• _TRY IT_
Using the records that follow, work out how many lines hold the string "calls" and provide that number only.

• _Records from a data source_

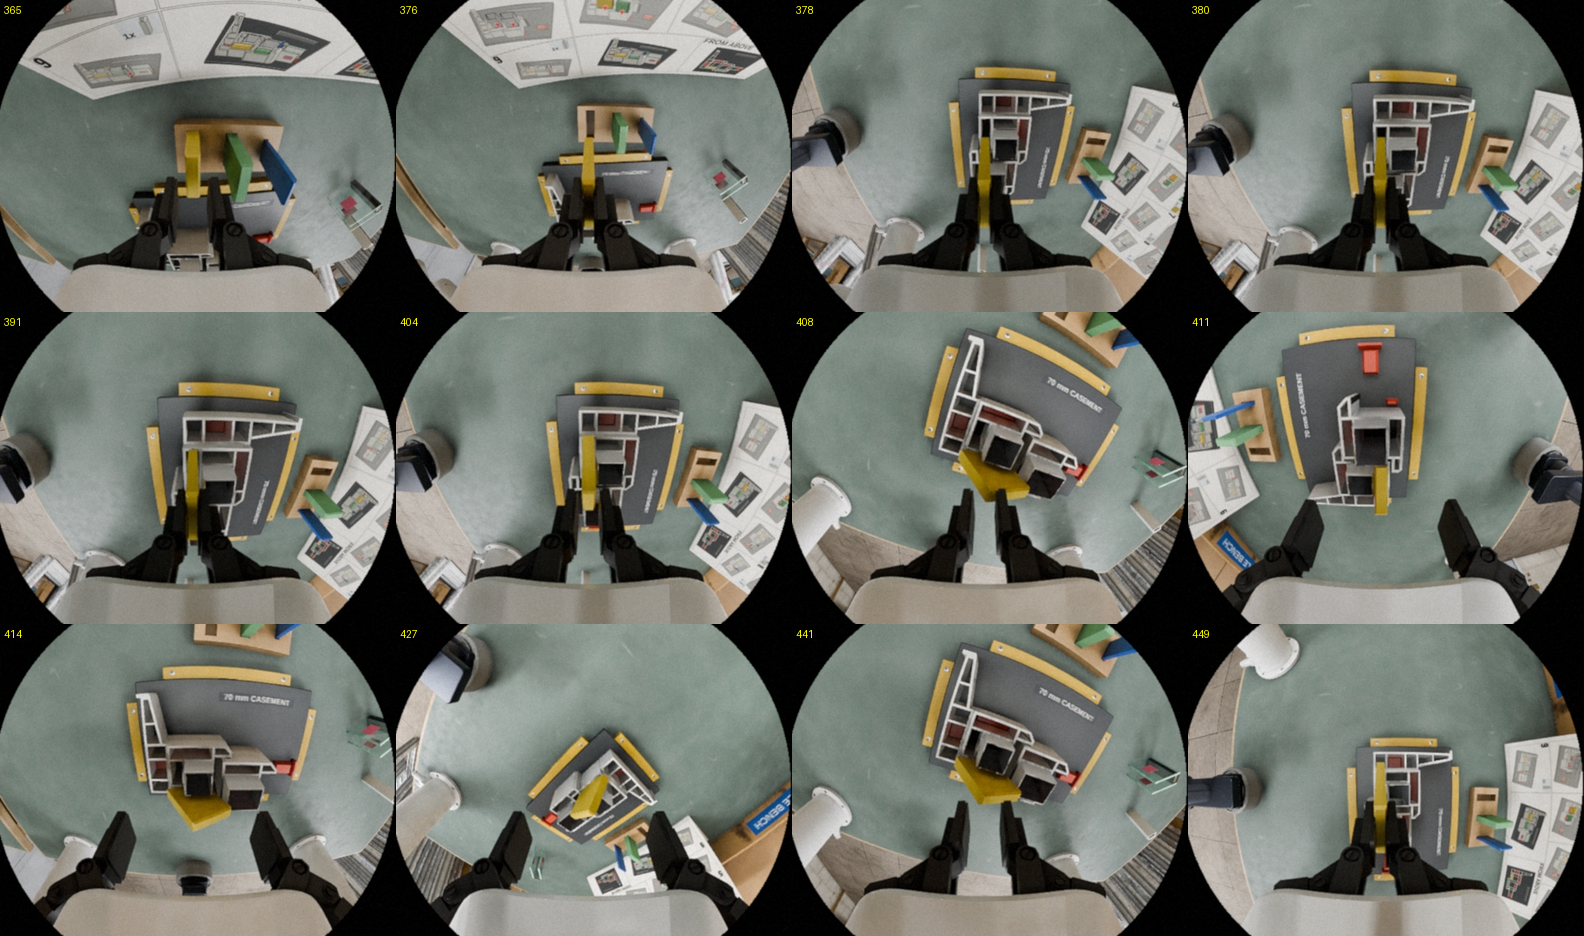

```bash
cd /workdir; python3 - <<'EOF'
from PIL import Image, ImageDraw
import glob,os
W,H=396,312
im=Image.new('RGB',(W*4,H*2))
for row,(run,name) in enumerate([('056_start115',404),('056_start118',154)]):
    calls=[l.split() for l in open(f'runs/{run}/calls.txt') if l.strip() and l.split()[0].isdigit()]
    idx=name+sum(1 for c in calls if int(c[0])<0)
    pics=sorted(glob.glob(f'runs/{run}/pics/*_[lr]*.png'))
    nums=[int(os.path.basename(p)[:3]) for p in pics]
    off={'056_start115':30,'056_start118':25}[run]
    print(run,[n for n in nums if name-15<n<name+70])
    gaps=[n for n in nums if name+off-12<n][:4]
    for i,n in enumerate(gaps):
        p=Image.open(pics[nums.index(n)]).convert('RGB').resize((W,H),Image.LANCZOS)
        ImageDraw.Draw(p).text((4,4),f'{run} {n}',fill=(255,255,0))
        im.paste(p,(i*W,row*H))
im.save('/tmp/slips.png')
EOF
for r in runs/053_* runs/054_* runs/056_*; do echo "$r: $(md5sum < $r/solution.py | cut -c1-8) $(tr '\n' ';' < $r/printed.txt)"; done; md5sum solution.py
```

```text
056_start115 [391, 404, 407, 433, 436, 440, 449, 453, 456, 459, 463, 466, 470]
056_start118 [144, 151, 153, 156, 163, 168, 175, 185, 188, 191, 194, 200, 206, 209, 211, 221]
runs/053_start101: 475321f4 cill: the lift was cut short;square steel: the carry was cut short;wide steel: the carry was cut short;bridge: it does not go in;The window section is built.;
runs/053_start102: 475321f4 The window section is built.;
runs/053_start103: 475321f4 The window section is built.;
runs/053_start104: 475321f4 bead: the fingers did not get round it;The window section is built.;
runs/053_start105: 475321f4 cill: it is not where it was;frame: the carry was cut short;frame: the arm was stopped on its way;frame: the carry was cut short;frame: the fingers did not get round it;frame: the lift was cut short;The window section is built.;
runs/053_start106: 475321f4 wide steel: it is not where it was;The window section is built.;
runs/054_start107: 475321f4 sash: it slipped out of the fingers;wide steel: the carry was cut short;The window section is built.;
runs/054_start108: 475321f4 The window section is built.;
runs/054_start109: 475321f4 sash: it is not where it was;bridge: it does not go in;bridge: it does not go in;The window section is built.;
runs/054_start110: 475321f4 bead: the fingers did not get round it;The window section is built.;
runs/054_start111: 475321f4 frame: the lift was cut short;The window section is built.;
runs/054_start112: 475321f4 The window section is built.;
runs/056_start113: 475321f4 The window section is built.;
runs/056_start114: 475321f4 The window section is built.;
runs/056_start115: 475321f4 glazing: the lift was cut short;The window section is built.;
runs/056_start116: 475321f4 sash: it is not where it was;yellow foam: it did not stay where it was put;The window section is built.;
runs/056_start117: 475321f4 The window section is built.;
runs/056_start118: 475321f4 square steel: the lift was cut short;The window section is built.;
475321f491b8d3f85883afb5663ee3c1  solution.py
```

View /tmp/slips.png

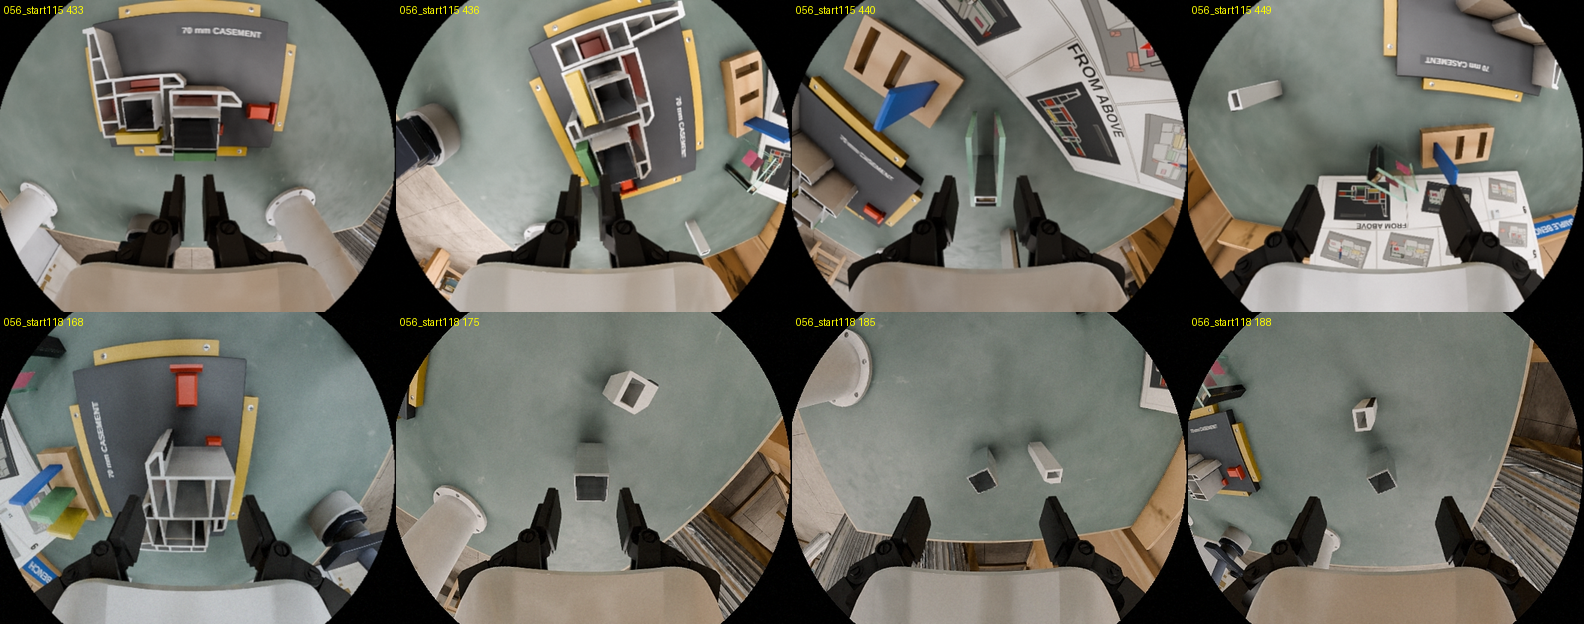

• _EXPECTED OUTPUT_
2